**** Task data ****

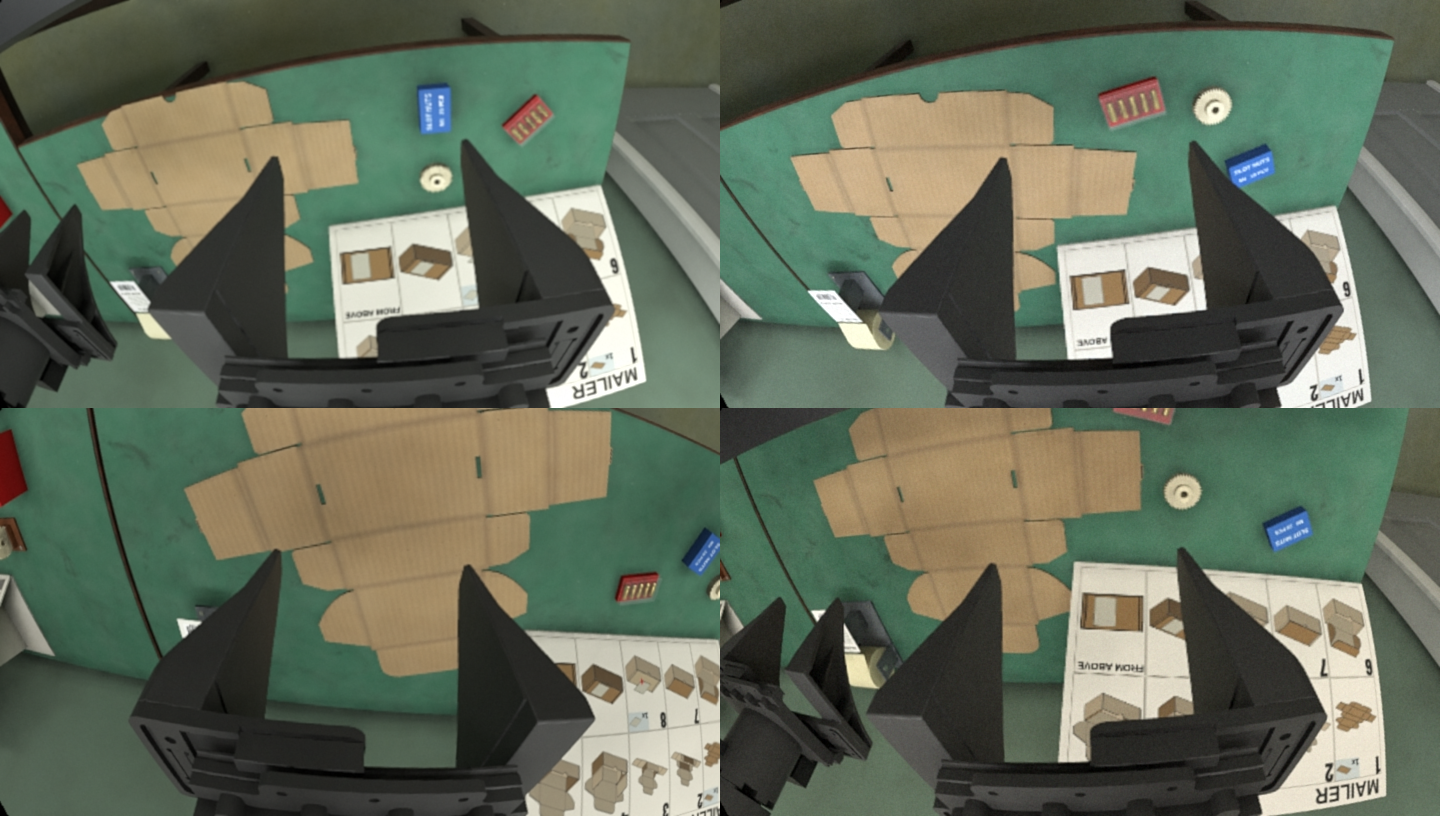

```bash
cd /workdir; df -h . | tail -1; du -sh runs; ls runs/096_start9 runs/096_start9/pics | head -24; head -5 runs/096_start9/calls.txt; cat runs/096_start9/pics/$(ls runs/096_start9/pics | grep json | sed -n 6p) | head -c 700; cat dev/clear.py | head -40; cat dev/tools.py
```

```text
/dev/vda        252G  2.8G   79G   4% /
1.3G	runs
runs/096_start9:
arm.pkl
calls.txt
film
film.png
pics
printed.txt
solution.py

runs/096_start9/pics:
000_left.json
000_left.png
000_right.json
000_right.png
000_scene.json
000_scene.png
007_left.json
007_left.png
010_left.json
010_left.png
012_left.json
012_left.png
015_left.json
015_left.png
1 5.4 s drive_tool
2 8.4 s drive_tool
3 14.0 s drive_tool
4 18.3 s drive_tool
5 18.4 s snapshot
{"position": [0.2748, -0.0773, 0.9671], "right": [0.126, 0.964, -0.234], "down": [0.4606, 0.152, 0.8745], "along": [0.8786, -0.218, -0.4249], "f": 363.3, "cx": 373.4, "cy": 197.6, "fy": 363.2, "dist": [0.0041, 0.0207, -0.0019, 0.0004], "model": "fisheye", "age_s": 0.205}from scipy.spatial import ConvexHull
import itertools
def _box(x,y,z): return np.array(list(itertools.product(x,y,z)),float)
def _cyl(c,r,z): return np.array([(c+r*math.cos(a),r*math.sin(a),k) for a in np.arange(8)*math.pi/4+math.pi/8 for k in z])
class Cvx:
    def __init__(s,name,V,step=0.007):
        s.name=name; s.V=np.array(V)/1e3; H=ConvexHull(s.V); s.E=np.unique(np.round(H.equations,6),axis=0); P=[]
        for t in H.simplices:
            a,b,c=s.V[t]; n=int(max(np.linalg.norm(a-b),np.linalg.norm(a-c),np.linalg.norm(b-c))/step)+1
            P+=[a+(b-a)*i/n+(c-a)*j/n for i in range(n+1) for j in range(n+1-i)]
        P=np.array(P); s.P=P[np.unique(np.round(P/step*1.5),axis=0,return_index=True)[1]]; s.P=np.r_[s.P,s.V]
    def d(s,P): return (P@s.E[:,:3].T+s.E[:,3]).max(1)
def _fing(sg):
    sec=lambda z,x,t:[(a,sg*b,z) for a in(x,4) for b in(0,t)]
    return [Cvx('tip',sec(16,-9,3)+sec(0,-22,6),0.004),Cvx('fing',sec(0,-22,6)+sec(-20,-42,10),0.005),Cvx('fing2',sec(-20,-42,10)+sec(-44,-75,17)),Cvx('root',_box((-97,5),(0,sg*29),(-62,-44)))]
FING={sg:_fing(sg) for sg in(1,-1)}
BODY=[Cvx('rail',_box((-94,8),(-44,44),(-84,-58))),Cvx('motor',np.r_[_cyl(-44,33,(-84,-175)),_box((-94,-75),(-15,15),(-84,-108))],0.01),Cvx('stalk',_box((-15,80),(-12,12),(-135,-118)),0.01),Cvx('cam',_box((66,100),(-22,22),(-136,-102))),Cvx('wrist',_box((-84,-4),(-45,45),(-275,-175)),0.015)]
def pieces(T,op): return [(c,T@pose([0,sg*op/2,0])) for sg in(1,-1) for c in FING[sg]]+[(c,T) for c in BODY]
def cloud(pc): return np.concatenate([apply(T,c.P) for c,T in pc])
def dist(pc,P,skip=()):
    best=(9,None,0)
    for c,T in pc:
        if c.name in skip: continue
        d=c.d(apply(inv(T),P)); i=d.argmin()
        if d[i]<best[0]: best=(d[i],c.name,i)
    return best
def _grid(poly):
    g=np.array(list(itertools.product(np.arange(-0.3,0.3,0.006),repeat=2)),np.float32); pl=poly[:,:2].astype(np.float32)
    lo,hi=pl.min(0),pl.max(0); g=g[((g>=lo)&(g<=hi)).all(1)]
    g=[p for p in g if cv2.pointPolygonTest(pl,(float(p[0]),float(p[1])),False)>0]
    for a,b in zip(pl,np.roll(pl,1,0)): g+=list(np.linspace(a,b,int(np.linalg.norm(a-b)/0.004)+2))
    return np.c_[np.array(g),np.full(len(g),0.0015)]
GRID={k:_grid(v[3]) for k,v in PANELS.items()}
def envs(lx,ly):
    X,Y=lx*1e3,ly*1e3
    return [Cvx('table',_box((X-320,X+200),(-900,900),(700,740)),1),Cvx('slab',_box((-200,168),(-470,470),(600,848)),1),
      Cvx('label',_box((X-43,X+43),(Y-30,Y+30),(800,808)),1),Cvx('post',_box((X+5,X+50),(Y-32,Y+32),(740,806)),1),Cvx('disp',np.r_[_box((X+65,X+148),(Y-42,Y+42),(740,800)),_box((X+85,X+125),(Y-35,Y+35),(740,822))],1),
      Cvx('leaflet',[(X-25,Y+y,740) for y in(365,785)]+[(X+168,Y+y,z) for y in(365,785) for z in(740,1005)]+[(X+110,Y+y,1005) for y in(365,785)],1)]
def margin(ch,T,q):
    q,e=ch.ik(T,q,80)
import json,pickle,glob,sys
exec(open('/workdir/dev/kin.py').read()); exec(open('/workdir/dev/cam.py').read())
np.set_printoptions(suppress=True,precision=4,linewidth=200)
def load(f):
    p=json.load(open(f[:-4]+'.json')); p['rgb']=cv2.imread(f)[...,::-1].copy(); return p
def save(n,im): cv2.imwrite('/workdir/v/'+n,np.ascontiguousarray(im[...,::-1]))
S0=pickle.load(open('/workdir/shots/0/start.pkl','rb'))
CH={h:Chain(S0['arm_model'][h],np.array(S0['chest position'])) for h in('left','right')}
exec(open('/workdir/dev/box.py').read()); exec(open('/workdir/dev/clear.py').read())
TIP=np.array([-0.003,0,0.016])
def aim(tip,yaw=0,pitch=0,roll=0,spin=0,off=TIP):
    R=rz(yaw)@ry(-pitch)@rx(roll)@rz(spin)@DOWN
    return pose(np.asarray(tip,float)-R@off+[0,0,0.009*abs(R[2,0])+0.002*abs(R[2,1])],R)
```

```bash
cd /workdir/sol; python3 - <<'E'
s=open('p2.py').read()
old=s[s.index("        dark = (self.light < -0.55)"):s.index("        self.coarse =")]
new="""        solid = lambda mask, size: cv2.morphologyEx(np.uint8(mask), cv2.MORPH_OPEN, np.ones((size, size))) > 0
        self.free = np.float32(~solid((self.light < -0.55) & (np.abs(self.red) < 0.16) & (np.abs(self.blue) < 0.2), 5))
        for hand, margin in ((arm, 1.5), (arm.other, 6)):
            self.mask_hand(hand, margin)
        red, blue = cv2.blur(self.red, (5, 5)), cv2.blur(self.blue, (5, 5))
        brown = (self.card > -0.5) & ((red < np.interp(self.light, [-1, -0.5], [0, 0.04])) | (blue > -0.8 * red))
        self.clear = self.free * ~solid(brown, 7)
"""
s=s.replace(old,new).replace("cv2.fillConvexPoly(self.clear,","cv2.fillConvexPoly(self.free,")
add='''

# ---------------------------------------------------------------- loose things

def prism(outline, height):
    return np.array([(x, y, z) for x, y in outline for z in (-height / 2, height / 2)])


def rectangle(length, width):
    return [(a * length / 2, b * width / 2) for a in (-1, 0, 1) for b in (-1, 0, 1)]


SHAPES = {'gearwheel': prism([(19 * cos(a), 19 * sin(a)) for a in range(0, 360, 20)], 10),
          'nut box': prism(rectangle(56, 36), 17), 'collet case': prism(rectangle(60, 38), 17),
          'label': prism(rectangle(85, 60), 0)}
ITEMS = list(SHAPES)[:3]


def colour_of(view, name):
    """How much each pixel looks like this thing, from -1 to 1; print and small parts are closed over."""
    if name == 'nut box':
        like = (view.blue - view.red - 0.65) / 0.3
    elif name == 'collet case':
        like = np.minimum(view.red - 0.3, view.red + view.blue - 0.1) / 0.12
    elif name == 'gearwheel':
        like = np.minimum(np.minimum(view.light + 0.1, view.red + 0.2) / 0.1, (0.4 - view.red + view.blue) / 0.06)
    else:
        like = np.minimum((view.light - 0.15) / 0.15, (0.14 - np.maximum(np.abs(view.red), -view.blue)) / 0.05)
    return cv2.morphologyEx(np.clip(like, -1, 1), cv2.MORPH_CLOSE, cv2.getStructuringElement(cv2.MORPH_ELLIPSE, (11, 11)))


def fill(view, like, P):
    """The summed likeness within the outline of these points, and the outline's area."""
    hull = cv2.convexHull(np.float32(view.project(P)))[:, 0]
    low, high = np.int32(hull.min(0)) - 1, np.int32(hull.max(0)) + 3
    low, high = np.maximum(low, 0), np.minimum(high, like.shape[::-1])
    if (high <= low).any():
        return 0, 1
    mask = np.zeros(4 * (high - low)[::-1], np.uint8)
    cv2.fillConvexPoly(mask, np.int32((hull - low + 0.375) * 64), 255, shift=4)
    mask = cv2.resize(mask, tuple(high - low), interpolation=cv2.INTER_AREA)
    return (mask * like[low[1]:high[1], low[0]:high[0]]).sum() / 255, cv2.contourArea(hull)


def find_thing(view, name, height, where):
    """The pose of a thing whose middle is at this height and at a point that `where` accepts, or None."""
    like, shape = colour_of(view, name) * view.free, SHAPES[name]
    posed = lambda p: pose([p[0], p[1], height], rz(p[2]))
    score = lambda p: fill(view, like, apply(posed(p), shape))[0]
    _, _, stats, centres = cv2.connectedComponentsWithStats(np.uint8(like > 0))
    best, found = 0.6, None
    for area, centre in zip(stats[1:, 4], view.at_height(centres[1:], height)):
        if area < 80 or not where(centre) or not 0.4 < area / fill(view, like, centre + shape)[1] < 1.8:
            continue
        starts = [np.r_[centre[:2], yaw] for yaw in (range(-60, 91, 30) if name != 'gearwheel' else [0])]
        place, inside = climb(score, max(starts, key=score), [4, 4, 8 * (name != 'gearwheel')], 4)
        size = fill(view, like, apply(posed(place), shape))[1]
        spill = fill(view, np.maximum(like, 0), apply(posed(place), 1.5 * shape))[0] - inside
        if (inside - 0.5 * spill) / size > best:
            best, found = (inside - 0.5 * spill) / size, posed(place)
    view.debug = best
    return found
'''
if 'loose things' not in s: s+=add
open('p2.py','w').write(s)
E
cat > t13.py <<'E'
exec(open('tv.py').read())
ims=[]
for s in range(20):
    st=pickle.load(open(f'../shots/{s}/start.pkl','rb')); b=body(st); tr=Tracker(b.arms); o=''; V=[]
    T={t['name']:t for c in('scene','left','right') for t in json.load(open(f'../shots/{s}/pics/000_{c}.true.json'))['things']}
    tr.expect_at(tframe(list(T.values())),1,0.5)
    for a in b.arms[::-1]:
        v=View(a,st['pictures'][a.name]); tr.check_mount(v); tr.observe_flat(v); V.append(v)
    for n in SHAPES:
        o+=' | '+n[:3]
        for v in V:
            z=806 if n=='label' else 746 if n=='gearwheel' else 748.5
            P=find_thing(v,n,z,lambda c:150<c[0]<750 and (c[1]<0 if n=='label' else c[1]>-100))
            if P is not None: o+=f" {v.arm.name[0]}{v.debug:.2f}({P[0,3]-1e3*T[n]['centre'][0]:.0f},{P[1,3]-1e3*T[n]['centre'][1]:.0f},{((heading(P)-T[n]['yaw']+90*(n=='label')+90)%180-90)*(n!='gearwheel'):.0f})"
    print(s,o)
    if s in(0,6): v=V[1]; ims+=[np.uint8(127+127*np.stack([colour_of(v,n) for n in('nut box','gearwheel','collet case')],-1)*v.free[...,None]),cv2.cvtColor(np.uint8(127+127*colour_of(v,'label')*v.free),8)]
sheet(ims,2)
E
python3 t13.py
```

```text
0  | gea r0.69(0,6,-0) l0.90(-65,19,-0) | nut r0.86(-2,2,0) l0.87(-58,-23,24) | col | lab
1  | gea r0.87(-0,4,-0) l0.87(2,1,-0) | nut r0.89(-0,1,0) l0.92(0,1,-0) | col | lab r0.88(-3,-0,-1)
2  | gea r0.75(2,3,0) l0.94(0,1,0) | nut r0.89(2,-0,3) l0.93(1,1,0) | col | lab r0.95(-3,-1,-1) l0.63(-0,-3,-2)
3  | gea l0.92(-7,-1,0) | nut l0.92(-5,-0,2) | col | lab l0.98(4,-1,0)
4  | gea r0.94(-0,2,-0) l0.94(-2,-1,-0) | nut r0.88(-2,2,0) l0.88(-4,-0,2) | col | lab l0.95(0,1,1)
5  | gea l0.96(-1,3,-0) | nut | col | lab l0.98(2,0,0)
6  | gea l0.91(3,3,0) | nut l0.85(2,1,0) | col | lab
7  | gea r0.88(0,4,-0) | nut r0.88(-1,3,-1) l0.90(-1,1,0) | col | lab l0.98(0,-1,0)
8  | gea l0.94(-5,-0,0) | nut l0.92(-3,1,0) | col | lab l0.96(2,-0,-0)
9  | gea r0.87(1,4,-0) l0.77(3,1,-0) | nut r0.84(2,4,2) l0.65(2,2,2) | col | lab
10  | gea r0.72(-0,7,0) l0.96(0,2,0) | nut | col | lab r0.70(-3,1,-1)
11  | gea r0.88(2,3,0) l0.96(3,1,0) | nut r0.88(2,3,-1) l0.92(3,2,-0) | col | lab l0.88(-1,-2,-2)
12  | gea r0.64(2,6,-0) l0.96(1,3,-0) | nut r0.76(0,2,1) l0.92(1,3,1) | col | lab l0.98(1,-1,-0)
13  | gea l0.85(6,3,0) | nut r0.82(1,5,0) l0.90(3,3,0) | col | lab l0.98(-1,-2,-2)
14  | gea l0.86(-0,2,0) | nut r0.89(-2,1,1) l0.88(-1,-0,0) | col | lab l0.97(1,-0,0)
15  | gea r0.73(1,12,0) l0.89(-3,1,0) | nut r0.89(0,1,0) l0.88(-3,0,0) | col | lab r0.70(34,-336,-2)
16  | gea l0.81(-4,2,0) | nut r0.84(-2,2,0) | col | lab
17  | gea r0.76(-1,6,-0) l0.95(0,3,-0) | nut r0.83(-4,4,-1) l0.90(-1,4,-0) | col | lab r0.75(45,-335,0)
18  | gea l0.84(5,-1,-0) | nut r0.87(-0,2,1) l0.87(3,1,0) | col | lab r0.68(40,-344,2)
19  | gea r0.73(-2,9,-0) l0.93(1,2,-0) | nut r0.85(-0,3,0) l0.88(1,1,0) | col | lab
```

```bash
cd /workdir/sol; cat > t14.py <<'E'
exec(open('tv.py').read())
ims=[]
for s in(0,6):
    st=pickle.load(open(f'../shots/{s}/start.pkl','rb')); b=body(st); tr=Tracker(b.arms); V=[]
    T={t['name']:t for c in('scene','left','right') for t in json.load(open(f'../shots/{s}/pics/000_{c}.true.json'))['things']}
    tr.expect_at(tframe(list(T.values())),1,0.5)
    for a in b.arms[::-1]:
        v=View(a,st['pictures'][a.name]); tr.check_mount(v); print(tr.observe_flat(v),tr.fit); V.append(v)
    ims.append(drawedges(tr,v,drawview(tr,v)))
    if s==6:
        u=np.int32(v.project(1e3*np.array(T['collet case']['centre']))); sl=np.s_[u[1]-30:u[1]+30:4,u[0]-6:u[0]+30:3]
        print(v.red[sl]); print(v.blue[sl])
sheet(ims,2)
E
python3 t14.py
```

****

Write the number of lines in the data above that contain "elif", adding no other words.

2